Gamma irradiation has been employed to produce magnetic nanorod particles of magnetite (Fe3O4) in alkaline medium at pH 13.2, in the presence of polyvinyl alcohol solution used as an organic surfactant molecule in order to stabilize the growth of particles during synthesis. Pure sub micron sized particles with bullet-shaped morphology were prepared at pH 11.3 and well dispersed nanorod particles of Fe3O4 were synthesized at pH 13.2. It has been proven that the morphology of the as prepared oxides is strongly dependent on the pH value of the starting solution before irradiation.

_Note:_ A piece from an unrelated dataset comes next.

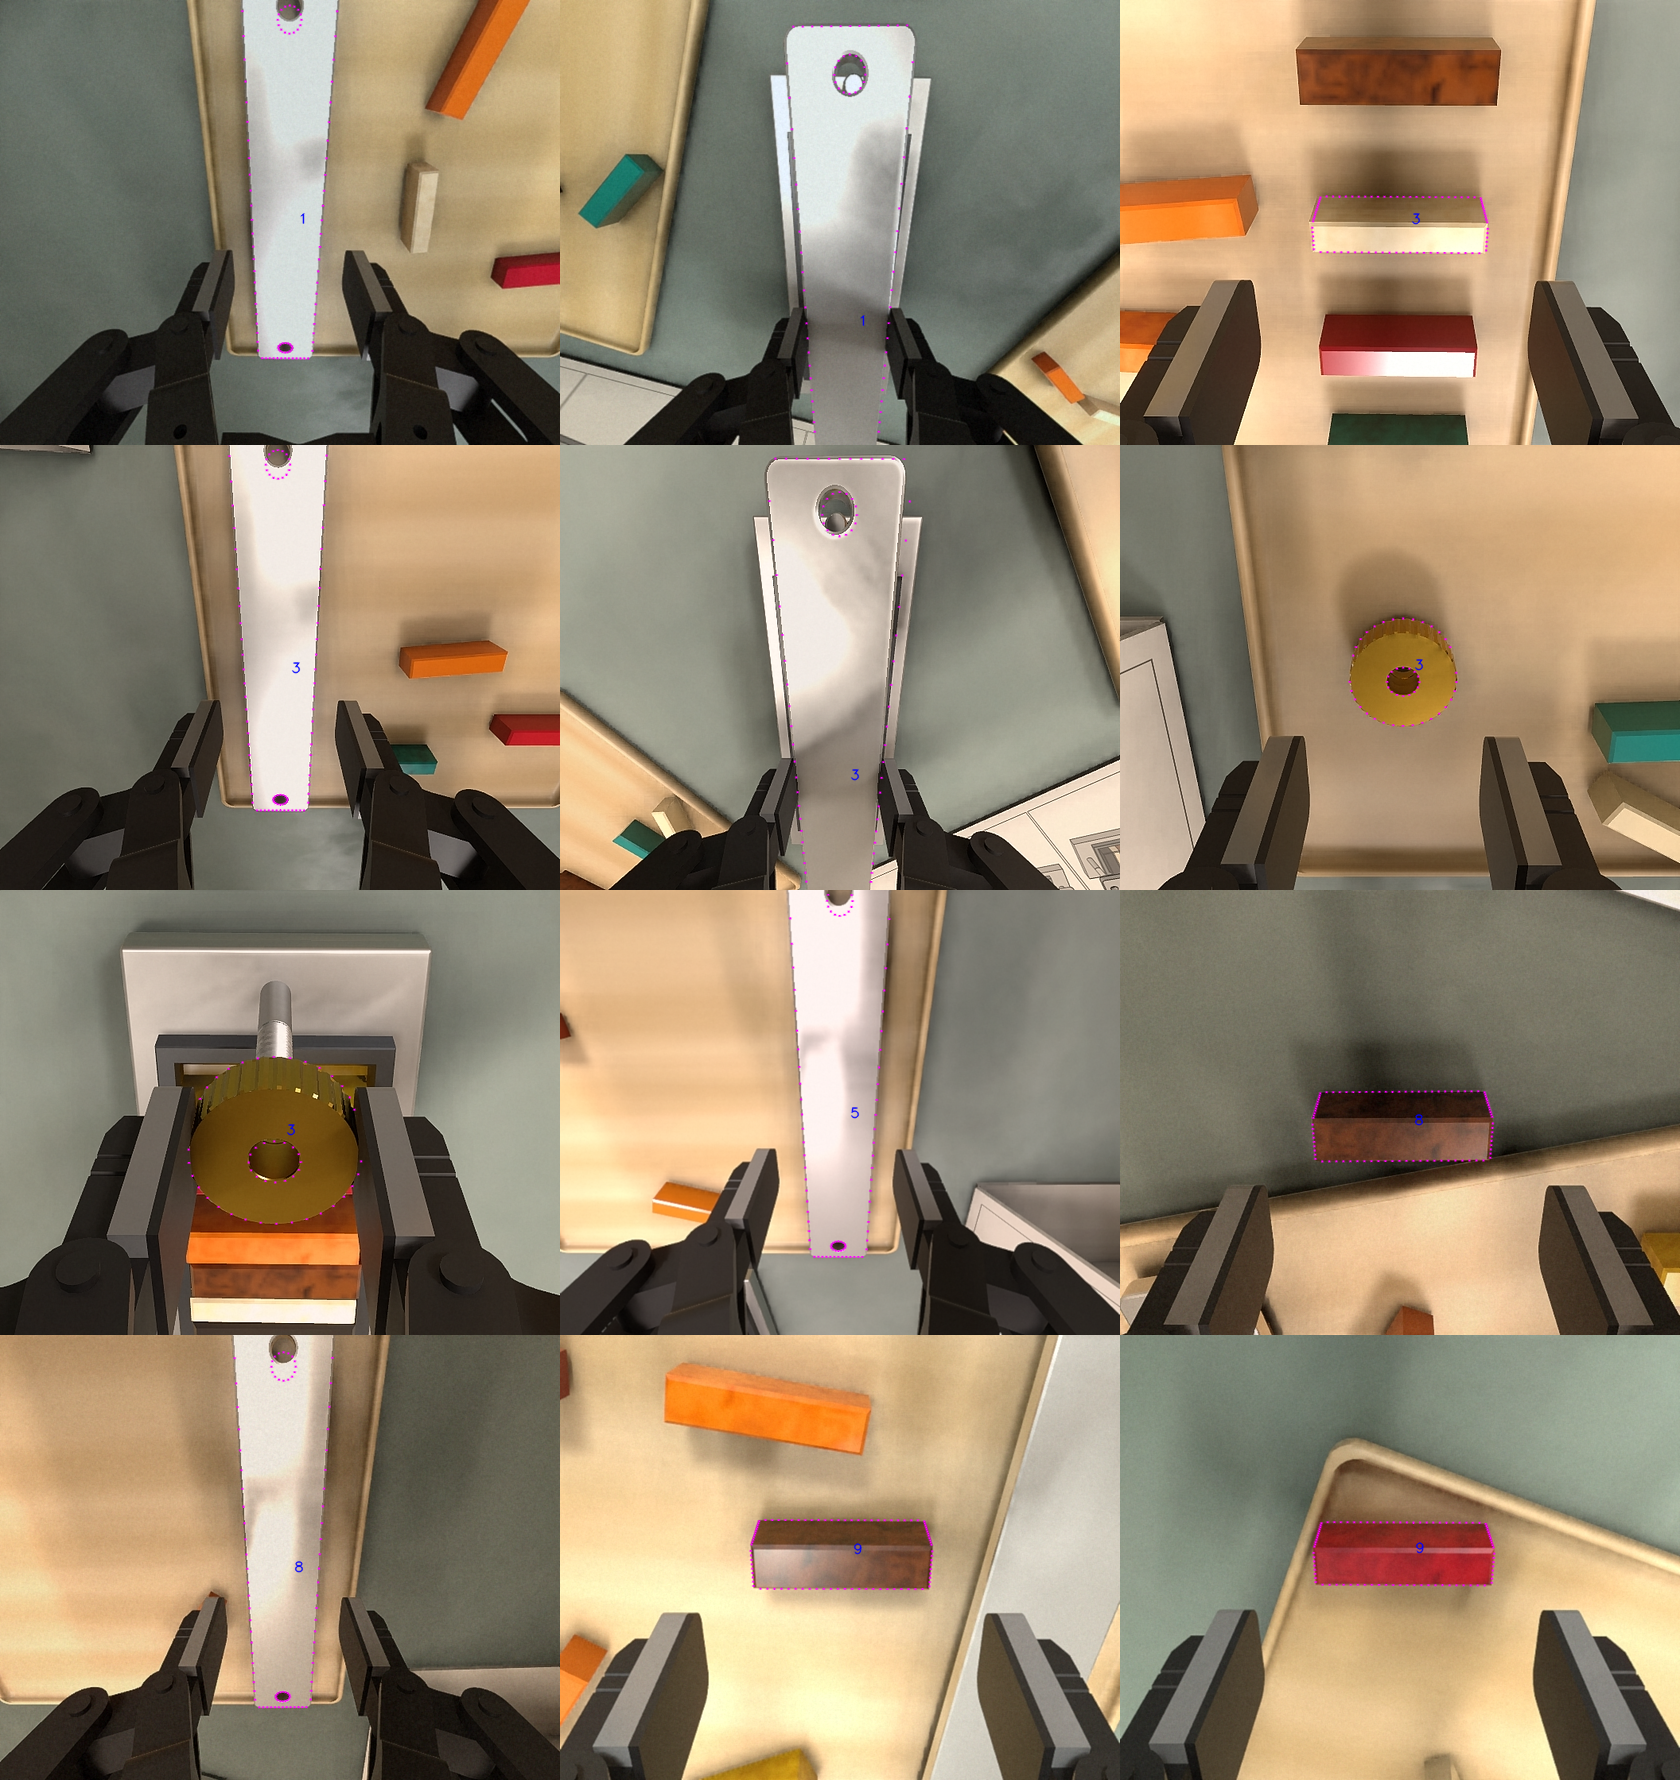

It has also been shown that the gamma irradiation can efficiently induce changes in structure and in morphology of the sols prepared before gamma irradiation. The XRD analysis revealed that the sol product prepared before irradiation corresponded to the standard ferric oxyhydroxide, FeO(OH) which was transformed under gamma irradiation to ferriferrous oxide (Fe3O4). The transmission electron microscopy observations indicated that the as-synthesized nanoparticles were single crystals.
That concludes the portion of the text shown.